La Société Française en Endodontie remet depuis 2008 un prix de recherche dédié à Paul CALAS afin de promouvoir, aider et récompenser des chercheurs ou des équipes de recherche fondamentale et clinique en Endodontie, sur une recherche originale n’ayant pas fait l’objet de publication. Ce prix a également pour but de diffuser la recherche française et internationale en Endodontie auprès de ses membres et de toute la communauté endodontique nationale et internationale, et de créer ou de resserrer les liens entre les praticiens et les chercheurs de tous horizons.

Matthieu Grosborne et Mathieu Lagorsse ont reçu le prix Paul CALAS 2020 suite à leurs travaux autour d’une thématique en Endodontie : les résorptions radiculaires externes.

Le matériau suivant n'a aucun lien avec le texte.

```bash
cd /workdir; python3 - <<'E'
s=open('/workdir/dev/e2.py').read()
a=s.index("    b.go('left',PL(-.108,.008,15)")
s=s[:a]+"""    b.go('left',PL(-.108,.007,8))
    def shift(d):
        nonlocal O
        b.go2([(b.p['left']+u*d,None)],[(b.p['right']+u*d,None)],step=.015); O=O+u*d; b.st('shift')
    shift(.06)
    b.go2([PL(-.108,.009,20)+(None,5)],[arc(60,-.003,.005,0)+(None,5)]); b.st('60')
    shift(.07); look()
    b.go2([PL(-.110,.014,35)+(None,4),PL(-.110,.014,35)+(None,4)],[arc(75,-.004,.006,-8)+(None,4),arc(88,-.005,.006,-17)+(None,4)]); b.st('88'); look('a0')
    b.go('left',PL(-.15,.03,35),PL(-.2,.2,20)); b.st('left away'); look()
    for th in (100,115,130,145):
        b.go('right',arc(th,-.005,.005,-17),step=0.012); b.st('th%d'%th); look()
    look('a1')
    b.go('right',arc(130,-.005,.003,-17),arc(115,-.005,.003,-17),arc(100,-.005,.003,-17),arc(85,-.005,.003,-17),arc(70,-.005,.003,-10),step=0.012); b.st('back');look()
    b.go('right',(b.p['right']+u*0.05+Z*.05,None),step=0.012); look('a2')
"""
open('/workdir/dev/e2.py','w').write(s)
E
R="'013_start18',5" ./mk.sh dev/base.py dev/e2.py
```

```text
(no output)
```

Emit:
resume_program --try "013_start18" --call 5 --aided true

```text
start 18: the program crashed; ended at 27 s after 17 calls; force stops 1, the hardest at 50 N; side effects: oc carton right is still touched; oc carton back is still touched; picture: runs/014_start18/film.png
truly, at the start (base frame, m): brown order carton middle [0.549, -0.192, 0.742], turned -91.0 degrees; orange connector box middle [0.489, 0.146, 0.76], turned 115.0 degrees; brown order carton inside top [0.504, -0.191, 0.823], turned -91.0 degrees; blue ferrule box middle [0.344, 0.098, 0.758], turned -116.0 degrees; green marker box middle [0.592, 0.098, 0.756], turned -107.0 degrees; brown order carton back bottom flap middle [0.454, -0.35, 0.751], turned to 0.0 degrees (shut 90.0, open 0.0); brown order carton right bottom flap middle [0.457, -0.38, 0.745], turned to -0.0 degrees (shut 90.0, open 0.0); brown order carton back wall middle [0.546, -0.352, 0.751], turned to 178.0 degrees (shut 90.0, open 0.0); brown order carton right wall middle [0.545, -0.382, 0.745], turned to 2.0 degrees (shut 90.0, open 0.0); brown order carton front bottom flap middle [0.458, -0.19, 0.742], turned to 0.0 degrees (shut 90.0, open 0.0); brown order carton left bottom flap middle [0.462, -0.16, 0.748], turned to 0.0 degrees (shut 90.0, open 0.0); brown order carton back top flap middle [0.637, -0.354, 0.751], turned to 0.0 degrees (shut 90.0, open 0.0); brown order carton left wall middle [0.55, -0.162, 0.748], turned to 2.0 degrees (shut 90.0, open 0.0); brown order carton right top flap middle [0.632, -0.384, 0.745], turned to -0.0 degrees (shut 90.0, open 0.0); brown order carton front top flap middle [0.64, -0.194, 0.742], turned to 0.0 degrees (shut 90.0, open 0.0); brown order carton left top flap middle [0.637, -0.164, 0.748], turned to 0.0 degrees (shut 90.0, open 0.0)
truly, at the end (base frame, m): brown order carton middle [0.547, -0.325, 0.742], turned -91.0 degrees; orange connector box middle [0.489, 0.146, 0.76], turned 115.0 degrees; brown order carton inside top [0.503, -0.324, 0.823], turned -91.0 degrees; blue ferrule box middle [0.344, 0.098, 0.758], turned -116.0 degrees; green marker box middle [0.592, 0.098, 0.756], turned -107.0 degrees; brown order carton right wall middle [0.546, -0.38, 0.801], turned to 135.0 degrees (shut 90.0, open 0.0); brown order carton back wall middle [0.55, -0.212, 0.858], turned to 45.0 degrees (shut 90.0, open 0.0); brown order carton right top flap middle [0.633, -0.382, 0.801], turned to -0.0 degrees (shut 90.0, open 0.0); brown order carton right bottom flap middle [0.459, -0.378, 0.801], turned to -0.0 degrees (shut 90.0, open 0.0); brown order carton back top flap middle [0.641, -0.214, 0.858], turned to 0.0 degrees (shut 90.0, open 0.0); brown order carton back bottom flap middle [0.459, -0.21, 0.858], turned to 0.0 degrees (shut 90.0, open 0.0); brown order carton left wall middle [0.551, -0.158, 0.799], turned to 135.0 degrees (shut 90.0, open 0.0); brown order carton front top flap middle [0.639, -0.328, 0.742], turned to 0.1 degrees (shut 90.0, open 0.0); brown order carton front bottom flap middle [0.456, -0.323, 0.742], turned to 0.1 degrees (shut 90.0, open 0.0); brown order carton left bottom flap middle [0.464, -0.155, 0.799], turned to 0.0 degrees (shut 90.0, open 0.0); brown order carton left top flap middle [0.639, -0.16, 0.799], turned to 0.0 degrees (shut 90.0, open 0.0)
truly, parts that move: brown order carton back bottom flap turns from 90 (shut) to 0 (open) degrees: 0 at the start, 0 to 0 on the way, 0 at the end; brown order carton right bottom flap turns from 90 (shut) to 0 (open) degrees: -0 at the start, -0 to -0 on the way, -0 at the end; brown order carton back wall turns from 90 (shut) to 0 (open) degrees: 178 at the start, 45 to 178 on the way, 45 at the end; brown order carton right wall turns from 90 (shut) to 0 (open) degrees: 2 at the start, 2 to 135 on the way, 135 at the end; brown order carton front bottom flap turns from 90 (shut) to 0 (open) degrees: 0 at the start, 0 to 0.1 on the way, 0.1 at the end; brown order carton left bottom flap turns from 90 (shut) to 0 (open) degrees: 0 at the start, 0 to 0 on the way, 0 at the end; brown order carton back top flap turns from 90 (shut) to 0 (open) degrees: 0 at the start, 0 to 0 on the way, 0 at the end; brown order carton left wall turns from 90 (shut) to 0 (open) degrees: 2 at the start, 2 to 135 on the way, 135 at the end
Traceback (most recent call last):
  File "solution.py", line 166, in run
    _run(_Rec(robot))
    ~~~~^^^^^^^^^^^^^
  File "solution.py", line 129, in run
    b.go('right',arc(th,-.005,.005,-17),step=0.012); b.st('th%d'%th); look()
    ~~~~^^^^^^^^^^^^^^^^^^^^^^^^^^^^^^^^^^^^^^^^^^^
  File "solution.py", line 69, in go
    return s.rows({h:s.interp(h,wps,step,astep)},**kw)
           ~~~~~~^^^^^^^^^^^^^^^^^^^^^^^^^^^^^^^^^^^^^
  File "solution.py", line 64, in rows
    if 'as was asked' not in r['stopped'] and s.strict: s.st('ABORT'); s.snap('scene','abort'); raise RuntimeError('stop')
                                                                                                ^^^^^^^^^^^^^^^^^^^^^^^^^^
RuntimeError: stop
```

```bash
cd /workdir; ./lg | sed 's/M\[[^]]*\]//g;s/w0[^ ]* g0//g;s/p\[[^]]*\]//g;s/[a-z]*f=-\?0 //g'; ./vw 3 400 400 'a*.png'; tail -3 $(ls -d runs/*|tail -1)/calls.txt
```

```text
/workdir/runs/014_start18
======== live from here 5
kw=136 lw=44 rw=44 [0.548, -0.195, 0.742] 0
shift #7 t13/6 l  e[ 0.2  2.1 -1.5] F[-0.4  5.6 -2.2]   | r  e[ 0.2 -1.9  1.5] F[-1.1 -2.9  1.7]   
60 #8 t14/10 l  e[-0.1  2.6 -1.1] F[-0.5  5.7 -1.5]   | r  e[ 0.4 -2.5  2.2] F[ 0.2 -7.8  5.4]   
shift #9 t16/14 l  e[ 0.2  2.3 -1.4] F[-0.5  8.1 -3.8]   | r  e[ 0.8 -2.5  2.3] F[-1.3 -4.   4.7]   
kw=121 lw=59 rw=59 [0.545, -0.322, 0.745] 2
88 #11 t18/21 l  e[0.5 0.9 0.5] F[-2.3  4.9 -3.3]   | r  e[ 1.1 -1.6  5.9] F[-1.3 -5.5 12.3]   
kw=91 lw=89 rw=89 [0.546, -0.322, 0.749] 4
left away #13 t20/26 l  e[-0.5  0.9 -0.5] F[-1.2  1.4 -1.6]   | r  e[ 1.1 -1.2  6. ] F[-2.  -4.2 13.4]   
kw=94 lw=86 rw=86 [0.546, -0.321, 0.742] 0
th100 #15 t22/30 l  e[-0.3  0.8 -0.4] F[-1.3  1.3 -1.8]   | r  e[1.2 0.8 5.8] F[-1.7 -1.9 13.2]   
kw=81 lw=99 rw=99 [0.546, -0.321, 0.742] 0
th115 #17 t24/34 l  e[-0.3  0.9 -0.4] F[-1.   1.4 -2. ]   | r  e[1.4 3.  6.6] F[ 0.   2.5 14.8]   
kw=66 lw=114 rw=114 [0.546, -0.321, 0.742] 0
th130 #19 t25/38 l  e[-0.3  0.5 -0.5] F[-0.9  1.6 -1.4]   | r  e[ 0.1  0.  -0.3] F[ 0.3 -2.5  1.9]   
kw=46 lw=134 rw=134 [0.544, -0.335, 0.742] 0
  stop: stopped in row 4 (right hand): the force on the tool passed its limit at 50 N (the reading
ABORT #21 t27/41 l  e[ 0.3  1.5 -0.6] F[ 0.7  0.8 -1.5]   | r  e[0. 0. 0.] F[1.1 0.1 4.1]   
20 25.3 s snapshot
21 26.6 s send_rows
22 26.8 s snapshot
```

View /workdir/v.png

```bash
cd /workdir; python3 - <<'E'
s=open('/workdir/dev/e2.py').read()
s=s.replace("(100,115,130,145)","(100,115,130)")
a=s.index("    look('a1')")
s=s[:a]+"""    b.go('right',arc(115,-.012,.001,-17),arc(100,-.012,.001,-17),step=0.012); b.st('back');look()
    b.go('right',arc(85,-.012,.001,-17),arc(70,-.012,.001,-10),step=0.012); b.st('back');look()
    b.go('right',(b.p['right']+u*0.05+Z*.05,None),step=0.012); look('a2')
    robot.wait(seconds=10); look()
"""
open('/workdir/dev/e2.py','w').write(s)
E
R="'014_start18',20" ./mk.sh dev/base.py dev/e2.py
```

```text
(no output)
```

Pourquoi avez-vous choisi l’endodontie ?

Tout a débuté par notre stage d’externat durant lequel nous étions binômes. Nous étions tous les deux intéressés par la quasi-totalité des spécialités mais nous avions déjà un attrait commun particulier pour l’Endodontie. Cette spécialité est un vrai challenge encore plus quand on est étudiant car les traitements entrepris sont longs, variés, complexes et demandent beaucoup de minutie et de matériel (plateau technique, microscope…). Nous avons eu l’opportunité ensuite de réaliser un stage de recherche à l’UFR d’Odontologie de Montrouge autour d’une thématique en Endodontie : les résorptions radiculaires externes.

Pouvez-vous expliquer brièvement en quoi vos travaux sont novateurs et nourrissent la recherche en Endodontie ?

Nos travaux de recherche se sont intéressés aux processus de résorptions radiculaires externes pathologiques de la dent adulte dont les mécanismes sont encore méconnus et dont les traitements sont limités et complexes.

En recherche médicale, pour améliorer la prise en charge d’une maladie, on débute toujours par la compréhension de son mécanisme. Pour ce qui est de la recherche sur les résorptions, nous avons étudié le rôle que pouvait avoir la pulpe, paquet vasculo-nerveux de la dent, au cours de ces pathologies.

Pour étudier et mieux comprendre ces mécanismes, il a tout d’abord fallu créer un modèle. C’est ce que nous avons donc entrepris en élaborant un modèle innovant de résorption radiculaire externe inflammatoire permettant d’étudier la pulpe. Une fois le modèle créé, nous avons pu nous intéresser aux mécanismes ainsi qu’au rôle pulpaire.

Actuellement, le projet continue. De nombreux points restent encore à approfondir dans la compréhension des mécanismes fondamentaux. Tout ceci afin que l’amélioration de ces connaissances ait un impact sur la prise en charge clinique.

Quelles figures ou personnalités fortes vous ont inspiré dans votre parcours universitaire et professionnel ?

Tout d’abord, dès le début de nos années universitaires, le Dr. Franck Decup nous a fait découvrir l’odontologie conservatrice et l’Endodontie dont il dispensait une partie des cours à l’UFR d’Odontologie Montrouge. Cela s’est poursuivi au cours du stage d’externat durant lequel il nous a transmit sa passion pour cette discipline.

Dès le début de notre externat nous avons eu la chance de pouvoir travailler avec le Dr. Guillaume Jouanny qui nous a partagé son savoir et son expertise en supervisant nos premiers traitements d’Endodontie. Il nous a par la suite sollicité pour effectuer de la recherche dans ce domaine car un projet était en cours d’élaboration dans le Laboratoire UR 2496 Pathologies, Imagerie et Biothérapie Orofaciales de l’UFR d’Odontologie Montrouge. C’est ainsi que nous avons rejoins le laboratoire du Pr. Catherine Chaussain. Nous avons débuté à travailler sur ce projet de recherche sous la supervision du Pr. Sibylle Vital et du Dr.Claire Bardet qui nous ont aiguillé tout au long de ce master de recherche et auprès de qui nous avons énormément appris. Tout au long de ces années, le Pr. Tchilalo Boukpessi nous a également beaucoup apporté et nous avons la chance de travailler encore à ses côtés au sein de l’hôpital Charles Foix dans lequel nous revenons en tant qu’attachés.

Avez-vous un conseil pour les étudiants en chirurgie dentaire ?

Lorsque l’on est étudiant, il y a toujours une ou plusieurs disciplines que nous affectionnons plus que les autres. Il faut alors bien entendu enrichir ses connaissances par le biais des cours dispensés à l’UFR d’Odontologie, mais surtout être autonome et chercher à s’investir plus à l’hôpital.

Mais cela passe également par leur découverte sous un aspect plus fondamental. Car la recherche nous a apporté un regard différent sur l’Endodontie et plus largement sur notre profession.